A year later, her cousin was gone. They made cookies in her memory. Each
child had to share the icing. She was the last. Her cookie was a patchwork of the leftover
icing, but still she was proud.

The cookies hung on the tree. She and the other children wanted to eat them, but they were meant to be ornaments and a remembrance.

This year, she thought of those cookies. A craving came over her. This Christmas
she wanted a cookie. It wasn’t much to ask for. All she wanted was a simple frosted
sugar cookie.

She didn’t bake much herself. She never had the knack for it.

Her thoughts followed her life journey. The first mother-in-law handed out store-
bought cookies. It was a good thing, because that woman couldn’t bake.

The second mother-in-law gave large bags of sugar-coated cookies. She was
excited, until she bit into the first one. They were paper thin and tasted horrible.
She made them with bacon grease instead of lard – something they did when times
were tough.

The third mother-in-law made great cookies.

She sat in her chair, stared at the tree, listened to her parakeet, and drooled for
a frosted sugar cookie. “Lord, I don’t need much, but right now, I would love a
frosted sugar cookie. I could sit in front of my electric fireplace, sip a cup of tea, and
remember a wonderful moment in my life. It’s not too much to ask on this special
occasion.

“You need to answer so many prayers. Most need more than I do, but a cookie
would be great on the birthday of your son. It’s all I ask.”

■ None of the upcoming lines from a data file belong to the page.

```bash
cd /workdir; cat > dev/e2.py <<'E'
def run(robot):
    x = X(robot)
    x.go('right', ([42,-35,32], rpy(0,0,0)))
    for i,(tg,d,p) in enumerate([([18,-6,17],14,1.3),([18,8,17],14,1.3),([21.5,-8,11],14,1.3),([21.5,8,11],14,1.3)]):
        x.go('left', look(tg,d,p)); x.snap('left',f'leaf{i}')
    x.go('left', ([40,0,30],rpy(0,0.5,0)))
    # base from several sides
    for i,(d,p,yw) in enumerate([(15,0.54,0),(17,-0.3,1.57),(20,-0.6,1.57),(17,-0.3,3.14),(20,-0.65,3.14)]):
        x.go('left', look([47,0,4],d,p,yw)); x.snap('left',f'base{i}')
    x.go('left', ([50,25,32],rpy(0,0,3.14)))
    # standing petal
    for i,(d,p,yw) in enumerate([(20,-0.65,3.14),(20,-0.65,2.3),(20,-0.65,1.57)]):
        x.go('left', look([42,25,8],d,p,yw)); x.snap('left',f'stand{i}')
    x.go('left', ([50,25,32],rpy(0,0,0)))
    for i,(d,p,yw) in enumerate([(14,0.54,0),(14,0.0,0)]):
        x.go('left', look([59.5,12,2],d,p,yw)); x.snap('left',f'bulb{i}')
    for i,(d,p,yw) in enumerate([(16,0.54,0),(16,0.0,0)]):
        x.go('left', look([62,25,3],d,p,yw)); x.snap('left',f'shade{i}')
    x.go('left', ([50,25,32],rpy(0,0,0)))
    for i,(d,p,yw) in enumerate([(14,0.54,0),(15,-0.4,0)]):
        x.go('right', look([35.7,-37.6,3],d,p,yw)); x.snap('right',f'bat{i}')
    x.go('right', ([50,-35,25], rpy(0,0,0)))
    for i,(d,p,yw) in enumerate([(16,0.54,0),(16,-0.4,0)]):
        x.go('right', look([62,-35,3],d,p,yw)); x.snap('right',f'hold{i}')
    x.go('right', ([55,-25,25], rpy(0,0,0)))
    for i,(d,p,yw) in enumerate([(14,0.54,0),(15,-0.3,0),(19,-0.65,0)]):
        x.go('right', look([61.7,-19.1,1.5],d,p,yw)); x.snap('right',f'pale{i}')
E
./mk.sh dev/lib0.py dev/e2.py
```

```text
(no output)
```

The year before, she saw a cookie in the store. It was expensive, but she thought
it would be worth it – just a frosted Christmas tree, not too much to ask for. She took it
home and prepared her tea. A cookie and tea were great together, but the cookie was hard
as rock and inedible. She was disappointed.

On this Christmas Eve, she opened the door of her small apartment and found a
clear plastic bag tied with a shiny ribbon attached to her door. It was a wink from God.
Inside were three cookies. Each door of the complex had the same. Included with the bag
was a business card from a new neighbor. “Merry Christmas!”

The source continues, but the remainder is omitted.